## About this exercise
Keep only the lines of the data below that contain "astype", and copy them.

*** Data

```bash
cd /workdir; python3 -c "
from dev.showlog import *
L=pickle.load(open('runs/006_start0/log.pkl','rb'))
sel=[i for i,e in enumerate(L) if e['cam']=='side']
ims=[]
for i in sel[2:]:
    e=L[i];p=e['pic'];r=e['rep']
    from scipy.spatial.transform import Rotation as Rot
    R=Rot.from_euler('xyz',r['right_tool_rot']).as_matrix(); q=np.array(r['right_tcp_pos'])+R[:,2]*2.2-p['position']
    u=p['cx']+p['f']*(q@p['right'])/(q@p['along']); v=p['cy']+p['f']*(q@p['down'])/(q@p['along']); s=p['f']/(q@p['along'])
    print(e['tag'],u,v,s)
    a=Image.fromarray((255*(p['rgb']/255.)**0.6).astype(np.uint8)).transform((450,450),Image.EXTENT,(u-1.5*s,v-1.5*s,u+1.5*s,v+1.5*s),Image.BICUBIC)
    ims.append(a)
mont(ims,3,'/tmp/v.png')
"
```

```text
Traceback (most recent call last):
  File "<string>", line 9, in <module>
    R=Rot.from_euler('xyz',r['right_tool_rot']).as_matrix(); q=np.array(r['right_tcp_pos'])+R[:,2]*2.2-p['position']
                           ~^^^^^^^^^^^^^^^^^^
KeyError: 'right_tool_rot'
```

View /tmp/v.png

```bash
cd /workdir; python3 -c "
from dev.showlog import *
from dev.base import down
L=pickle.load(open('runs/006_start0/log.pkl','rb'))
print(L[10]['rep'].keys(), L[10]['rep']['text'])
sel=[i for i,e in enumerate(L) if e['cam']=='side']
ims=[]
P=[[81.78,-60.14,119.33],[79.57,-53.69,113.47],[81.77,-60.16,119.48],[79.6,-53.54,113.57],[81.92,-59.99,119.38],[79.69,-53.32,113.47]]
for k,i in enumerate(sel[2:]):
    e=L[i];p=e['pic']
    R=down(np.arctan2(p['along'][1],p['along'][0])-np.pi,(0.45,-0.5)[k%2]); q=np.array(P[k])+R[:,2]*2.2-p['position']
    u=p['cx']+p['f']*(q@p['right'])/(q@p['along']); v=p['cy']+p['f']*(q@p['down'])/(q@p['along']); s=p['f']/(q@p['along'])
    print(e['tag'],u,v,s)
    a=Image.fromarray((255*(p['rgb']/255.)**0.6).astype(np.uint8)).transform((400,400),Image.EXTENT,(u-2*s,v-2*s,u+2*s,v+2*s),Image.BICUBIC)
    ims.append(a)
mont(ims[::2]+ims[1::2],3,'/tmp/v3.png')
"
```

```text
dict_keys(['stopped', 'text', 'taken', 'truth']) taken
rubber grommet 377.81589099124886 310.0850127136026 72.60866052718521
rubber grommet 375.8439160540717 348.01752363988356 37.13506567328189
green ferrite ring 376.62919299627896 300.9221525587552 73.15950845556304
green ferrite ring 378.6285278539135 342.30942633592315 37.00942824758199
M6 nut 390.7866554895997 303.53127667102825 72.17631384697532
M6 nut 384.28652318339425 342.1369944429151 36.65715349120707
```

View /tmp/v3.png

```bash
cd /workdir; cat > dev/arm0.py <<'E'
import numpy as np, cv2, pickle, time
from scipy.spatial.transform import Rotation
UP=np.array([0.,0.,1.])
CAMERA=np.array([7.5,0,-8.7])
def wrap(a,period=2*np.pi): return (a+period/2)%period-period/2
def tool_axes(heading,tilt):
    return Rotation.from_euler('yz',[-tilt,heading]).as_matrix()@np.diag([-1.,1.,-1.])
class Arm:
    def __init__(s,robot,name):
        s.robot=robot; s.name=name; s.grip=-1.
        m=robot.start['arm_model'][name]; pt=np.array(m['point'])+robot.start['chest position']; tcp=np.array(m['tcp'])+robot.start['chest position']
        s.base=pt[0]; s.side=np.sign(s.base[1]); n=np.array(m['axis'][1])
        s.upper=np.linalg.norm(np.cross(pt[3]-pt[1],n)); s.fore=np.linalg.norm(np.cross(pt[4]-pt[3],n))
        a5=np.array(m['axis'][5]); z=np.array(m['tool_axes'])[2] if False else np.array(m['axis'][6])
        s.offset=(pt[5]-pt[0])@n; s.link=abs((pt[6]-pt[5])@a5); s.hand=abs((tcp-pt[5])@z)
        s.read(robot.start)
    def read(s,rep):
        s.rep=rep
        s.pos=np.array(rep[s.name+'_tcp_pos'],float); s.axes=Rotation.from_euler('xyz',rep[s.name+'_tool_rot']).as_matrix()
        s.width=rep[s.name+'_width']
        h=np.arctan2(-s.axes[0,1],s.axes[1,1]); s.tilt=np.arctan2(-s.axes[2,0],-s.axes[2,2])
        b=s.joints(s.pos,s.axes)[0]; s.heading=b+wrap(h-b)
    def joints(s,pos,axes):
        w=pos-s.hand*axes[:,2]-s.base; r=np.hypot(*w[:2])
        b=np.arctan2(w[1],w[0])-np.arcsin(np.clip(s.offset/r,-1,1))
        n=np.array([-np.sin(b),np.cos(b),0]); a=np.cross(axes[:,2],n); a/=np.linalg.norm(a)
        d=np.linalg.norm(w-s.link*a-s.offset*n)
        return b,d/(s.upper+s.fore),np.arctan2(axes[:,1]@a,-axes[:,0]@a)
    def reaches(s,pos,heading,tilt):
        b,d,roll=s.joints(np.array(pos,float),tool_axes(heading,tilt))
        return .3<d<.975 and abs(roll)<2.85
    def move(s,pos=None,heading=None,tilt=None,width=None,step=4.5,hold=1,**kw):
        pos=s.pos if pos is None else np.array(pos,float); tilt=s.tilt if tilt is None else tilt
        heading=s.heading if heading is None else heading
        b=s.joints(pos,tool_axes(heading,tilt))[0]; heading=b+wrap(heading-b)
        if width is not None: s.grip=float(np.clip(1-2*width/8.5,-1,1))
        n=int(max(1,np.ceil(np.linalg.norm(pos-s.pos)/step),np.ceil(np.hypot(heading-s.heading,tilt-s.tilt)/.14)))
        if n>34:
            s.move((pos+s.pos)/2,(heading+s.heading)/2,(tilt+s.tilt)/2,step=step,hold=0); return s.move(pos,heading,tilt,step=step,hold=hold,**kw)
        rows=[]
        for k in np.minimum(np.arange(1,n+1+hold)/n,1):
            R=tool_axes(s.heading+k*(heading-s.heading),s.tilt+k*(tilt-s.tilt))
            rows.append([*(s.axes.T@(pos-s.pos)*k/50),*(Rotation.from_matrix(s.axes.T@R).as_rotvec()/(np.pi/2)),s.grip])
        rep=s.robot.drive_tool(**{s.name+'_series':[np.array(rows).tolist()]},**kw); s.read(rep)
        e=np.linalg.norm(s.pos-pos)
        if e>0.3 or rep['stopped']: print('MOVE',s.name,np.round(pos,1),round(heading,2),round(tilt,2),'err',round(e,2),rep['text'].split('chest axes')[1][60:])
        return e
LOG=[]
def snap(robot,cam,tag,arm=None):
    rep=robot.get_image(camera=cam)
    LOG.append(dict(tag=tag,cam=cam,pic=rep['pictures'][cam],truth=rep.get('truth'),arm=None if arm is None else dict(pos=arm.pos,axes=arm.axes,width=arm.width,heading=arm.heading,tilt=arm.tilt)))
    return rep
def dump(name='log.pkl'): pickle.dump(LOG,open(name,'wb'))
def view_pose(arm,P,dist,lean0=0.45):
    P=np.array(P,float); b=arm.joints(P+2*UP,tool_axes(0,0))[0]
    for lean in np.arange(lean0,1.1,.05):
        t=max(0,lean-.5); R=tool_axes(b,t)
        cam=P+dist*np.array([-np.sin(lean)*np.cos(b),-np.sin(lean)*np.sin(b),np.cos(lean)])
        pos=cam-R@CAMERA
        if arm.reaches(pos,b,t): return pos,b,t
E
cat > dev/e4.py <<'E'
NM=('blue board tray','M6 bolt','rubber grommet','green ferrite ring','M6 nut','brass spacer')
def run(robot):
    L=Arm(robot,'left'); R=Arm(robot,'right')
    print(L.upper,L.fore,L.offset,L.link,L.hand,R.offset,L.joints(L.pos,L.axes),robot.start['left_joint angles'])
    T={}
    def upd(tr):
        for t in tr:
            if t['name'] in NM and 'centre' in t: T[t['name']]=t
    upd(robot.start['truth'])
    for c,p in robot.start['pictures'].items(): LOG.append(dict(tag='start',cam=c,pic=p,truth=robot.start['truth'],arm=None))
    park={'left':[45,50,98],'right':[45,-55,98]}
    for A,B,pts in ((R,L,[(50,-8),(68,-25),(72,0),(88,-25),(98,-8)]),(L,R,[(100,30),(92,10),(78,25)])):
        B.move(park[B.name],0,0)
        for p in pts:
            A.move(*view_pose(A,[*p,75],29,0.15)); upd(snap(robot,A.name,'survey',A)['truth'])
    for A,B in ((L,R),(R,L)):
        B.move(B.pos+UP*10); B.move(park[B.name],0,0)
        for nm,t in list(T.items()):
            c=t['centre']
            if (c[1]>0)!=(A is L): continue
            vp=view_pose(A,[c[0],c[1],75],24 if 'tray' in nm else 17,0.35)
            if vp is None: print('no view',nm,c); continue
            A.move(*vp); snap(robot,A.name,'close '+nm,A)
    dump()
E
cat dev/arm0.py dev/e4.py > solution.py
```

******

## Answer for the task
    a=Image.fromarray((255*(p['rgb']/255.)**0.6).astype(np.uint8)).transform((450,450),Image.EXTENT,(u-1.5*s,v-1.5*s,u+1.5*s,v+1.5*s),Image.BICUBIC)
    a=Image.fromarray((255*(p['rgb']/255.)**0.6).astype(np.uint8)).transform((400,400),Image.EXTENT,(u-2*s,v-2*s,u+2*s,v+2*s),Image.BICUBIC)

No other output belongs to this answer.